Complex 3D mappings indicated a need for an endocardial and epicardial approach to treat patients with a long standing persistent form of atrial fibrillation. In this touchCARDIO interview, we speak with Dr Nicolas Doll (Schuechtermann-Clinic, Bad Rothenfelde, Germany) to discuss the history of atrial fibrillation surgery and the unmet needs for these patients.
Click here to view the CEASE AF discussion.
- Can you give a brief overview of the history of atrial fibrillation surgery and the development of interventional ablation? (0:20)
- What are the unmet needs in the treatment of atrial fibrillation? (2:25)
Disclosures: Nicolas Doll is a consultant for Atricure and NeoChord, is on the advisory board for Medtronic, and has received honoraria from Atricure, NeoChord and Medtronic.
Support: Interview and filming supported by Touch Medical Media. Interview conducted by Danielle Crosby.
Filmed as a highlight of EHRA 2023
Access more content on atrial fibrillation here
My name is Nicolas Doll. I’m a cardiac surgeon. I’m head of the Department at the Schuechtermann-Clinic, Bad Rothenfelde, it’s located in between Hanover and Hamburg in Germany.
Q. Can you brief an overview of the history of atrial fibrillation surgery and the development of interventional ablation?
Now everything began more than 35 years ago when a cardiac surgeon and his EP at that time made intraoperatively epicardial mapping exams and they found out how to treat effectively, surgically atrial fibrillation. And they designed the so-called Cox-maze IV surgery that was very invasive surgery with the need of the extracorporeal circulation and the cardiac arrest time of more than one hour. And with time and technological advancements, atrial fibrillation was treated very effectively with catheter techniques, and surgery was too invasive.

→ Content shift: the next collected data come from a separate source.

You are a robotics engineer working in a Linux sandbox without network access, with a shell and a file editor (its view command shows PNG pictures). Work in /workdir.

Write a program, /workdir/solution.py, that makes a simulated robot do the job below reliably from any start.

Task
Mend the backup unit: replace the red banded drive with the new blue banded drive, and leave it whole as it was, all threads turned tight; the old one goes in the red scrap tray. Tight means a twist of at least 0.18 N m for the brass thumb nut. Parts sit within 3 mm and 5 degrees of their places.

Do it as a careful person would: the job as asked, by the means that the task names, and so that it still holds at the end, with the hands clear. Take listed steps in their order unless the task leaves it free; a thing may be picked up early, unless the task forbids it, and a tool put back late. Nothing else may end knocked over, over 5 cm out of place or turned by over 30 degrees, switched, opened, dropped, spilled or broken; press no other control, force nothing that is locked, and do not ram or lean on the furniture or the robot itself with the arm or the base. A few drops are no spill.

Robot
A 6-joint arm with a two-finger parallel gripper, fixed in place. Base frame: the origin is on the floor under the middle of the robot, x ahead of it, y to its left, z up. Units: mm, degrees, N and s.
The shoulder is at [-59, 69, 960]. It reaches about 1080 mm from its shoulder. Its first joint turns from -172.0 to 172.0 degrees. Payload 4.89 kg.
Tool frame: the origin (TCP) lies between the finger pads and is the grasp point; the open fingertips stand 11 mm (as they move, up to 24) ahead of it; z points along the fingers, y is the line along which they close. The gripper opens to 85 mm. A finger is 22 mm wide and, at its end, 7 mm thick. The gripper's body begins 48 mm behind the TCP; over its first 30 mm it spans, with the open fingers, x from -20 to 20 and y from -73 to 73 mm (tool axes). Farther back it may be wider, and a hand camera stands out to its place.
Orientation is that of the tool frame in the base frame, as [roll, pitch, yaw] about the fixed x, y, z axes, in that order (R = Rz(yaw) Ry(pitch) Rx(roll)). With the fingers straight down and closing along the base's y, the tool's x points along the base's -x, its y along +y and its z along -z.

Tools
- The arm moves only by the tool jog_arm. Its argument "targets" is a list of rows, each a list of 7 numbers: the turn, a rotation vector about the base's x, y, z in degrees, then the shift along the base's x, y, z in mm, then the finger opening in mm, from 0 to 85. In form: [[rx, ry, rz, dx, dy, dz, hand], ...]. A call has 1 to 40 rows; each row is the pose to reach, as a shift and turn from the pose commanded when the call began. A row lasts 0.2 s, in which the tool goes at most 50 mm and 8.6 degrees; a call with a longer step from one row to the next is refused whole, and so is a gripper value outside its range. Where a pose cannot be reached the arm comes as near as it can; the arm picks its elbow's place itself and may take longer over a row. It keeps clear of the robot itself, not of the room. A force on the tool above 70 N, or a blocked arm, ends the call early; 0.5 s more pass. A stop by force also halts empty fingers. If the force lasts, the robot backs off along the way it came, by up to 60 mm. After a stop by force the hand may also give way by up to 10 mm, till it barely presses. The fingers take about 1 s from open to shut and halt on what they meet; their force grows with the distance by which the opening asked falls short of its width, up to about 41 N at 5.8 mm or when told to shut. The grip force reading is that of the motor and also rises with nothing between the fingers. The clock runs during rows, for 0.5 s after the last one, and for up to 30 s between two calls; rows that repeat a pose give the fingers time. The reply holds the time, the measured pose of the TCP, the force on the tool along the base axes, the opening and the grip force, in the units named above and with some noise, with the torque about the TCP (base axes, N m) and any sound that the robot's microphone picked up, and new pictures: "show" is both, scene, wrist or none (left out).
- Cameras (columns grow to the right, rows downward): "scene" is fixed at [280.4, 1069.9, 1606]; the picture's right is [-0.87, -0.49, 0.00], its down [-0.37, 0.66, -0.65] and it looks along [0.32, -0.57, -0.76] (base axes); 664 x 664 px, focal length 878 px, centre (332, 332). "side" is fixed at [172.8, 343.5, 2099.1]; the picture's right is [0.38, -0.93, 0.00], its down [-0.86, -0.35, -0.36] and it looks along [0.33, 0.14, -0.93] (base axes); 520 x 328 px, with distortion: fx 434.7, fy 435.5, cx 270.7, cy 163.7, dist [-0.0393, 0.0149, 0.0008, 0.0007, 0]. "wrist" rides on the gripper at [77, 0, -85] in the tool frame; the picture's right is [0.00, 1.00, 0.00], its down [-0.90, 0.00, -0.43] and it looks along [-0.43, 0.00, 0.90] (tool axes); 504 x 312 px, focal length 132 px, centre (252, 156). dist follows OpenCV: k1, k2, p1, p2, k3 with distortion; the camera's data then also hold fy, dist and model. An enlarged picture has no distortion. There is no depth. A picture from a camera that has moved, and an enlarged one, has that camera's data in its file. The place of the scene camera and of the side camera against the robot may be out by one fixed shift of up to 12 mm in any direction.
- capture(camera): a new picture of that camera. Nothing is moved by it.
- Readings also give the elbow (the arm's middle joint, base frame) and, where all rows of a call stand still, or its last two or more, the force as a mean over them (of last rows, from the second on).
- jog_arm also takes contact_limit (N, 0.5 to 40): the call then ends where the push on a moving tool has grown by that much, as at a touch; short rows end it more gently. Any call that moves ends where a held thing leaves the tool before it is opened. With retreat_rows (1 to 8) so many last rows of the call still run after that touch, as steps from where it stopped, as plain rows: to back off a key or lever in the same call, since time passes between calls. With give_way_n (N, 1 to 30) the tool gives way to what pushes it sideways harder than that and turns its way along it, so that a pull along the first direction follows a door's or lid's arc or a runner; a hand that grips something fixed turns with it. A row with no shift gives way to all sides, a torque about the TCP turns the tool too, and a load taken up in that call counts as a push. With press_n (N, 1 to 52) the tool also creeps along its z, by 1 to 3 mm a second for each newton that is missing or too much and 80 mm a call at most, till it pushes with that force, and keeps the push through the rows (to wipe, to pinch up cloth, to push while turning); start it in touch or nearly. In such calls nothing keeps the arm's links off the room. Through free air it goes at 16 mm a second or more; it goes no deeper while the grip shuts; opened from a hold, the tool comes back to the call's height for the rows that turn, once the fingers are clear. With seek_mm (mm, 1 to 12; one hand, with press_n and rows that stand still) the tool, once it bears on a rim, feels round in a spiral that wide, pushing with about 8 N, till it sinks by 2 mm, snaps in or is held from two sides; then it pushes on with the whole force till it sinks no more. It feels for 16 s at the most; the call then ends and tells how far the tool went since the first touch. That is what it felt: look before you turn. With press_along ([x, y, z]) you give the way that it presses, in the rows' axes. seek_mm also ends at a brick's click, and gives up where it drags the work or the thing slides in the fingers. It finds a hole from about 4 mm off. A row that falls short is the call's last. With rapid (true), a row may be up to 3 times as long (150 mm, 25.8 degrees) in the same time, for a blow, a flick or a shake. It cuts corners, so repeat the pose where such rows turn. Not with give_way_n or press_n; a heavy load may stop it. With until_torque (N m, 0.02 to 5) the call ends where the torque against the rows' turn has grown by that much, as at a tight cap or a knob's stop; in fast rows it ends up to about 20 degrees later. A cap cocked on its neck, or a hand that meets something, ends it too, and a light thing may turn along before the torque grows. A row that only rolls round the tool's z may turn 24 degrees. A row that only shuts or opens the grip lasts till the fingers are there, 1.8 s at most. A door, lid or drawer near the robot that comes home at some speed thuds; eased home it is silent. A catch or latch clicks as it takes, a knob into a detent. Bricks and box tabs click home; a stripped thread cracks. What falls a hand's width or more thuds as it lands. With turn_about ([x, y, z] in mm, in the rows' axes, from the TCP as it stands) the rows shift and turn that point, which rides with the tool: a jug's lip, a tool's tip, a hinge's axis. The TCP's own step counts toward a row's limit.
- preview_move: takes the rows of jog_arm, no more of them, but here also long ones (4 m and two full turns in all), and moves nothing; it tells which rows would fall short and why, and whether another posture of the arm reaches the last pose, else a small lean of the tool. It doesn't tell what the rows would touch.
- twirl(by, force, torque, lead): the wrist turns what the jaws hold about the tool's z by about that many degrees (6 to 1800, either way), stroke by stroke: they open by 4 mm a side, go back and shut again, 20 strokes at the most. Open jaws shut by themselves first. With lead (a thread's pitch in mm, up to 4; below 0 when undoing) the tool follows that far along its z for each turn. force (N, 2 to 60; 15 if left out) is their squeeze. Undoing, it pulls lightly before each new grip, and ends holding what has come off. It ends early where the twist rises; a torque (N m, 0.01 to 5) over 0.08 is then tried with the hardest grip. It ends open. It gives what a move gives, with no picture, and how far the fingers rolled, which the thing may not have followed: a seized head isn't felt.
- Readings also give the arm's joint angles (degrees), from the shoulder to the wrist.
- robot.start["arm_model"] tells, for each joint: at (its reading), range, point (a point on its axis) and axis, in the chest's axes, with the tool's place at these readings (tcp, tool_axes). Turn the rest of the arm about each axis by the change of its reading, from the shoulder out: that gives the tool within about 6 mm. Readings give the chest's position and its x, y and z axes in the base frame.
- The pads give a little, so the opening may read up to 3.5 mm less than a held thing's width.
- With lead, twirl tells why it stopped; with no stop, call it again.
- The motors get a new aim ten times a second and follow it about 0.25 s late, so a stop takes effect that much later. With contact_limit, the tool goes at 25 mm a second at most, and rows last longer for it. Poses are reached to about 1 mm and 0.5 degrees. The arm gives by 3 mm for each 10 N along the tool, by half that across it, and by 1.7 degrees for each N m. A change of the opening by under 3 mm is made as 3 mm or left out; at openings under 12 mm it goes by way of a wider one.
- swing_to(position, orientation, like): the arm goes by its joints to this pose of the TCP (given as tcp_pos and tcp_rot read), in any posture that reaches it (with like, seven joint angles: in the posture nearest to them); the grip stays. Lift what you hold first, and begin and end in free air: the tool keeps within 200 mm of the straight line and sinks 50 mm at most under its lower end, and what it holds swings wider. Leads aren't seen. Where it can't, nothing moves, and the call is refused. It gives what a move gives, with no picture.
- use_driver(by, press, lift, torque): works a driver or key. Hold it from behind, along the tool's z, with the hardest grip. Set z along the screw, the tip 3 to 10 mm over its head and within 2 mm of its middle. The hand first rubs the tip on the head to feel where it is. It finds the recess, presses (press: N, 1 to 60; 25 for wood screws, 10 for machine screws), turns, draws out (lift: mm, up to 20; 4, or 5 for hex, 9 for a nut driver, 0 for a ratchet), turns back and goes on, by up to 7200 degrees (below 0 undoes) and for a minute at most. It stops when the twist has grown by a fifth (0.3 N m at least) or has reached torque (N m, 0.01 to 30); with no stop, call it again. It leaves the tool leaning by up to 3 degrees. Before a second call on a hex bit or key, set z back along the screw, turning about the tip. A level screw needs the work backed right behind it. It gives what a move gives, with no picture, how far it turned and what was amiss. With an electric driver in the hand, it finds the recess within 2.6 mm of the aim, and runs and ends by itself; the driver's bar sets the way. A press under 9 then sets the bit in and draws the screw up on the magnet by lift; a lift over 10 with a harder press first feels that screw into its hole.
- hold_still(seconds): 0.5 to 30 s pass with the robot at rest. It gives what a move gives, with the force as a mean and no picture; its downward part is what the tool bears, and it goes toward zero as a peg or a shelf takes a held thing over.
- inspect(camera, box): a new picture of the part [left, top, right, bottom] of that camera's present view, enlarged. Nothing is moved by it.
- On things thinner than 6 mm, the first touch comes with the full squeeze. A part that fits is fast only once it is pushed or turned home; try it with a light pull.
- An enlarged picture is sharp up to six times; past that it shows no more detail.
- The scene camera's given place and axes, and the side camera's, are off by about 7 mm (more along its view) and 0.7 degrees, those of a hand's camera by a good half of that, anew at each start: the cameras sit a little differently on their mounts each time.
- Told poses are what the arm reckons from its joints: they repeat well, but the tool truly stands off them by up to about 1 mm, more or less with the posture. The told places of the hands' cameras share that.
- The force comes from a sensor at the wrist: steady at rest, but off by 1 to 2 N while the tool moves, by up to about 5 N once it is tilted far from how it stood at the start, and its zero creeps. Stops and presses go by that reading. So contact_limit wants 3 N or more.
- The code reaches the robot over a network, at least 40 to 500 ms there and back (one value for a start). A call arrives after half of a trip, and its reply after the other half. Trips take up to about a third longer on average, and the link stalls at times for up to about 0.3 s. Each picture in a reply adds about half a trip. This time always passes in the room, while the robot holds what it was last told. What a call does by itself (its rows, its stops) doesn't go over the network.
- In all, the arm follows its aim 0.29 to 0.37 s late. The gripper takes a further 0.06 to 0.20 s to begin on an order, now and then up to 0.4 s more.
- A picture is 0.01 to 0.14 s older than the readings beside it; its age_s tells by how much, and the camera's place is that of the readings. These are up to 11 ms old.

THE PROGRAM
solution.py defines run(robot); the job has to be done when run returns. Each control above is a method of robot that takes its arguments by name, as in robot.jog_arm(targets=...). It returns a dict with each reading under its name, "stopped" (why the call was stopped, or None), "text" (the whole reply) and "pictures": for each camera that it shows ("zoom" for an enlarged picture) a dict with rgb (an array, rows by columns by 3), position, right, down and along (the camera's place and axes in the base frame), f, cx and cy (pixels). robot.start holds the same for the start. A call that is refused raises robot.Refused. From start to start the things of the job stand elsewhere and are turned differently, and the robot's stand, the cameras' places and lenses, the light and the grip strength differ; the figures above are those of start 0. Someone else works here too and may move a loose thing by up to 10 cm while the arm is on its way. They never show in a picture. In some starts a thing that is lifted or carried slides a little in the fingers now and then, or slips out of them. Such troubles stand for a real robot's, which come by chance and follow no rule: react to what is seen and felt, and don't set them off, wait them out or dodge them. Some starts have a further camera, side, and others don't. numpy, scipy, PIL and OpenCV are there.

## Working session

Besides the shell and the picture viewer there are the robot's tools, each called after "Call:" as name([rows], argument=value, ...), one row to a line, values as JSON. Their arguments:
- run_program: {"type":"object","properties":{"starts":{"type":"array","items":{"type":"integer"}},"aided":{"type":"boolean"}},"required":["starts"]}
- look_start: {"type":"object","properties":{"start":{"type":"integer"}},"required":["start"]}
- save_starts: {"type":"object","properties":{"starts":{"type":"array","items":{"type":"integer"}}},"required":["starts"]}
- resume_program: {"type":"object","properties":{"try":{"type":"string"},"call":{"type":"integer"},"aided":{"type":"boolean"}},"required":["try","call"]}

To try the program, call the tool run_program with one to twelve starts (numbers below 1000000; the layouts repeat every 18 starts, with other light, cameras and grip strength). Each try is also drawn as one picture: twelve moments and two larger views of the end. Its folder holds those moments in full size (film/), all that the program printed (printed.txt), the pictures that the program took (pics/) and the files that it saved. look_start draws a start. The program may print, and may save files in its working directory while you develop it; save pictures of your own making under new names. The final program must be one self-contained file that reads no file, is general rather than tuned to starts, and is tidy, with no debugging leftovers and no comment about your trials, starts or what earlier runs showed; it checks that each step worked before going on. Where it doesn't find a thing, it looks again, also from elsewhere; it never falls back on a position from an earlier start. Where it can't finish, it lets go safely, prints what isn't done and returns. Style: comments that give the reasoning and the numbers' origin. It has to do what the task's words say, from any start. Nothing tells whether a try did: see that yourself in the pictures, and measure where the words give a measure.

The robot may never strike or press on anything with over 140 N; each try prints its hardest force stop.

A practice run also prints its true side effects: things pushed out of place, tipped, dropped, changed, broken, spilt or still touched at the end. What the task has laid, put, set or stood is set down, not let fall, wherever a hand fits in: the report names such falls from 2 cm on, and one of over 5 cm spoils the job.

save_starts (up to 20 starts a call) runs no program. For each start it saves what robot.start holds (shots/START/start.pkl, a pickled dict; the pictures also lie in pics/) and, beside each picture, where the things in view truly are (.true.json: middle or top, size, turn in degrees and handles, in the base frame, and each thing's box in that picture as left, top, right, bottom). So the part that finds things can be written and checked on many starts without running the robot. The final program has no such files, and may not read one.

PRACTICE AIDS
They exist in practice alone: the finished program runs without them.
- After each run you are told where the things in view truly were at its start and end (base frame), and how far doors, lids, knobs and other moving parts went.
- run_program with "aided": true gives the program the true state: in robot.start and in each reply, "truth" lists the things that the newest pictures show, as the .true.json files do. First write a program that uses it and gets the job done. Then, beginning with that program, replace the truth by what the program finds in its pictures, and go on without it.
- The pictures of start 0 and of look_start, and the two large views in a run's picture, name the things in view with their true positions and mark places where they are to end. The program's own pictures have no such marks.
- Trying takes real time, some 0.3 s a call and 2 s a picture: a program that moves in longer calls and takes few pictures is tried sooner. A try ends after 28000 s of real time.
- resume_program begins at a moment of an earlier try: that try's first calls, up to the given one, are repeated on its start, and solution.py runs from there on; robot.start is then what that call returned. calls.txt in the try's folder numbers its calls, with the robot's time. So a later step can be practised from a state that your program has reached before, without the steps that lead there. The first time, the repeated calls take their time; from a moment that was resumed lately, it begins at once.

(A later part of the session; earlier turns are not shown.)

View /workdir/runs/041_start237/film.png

Meanwhile, it is quite clear that the paroxysmal, that is a kind of benign form of atrial fibrillation, is treated with excellent results by electrophysiologists. But the huge population worldwide suffer from long standing, persistent, and this is a kind of advanced atrial fibrillation. These patients have an enlarged left atrium. They have a high amount of fibrosis. It is quite challenging to treat them with a catheter. We know that the success rate after one procedure is around 30%. Also with the surgical approach, which changes meanwhile to a minimally invasive epicardial approach is also on its own, not effective enough. So that was the background to think about how we can bring cardiac surgeons and electrophysiologists together in order to collaborate to improve the outcomes in the treatment of this advanced form of atrial fibrillation.
Q. What are the unmet needs in the treatment of atrial fibrillation?
The idea was, that is also part of the background, that we found out due to complex 3D mappings that the advanced form of atrial fibrillation has different epicardial and endocardial signals. So there is a kind of dissociation between the epicardium and the endocardium, and that was the background for the need for an endocardial and epicardial approach to treat effectively a long standing persistent atrial fibrillation.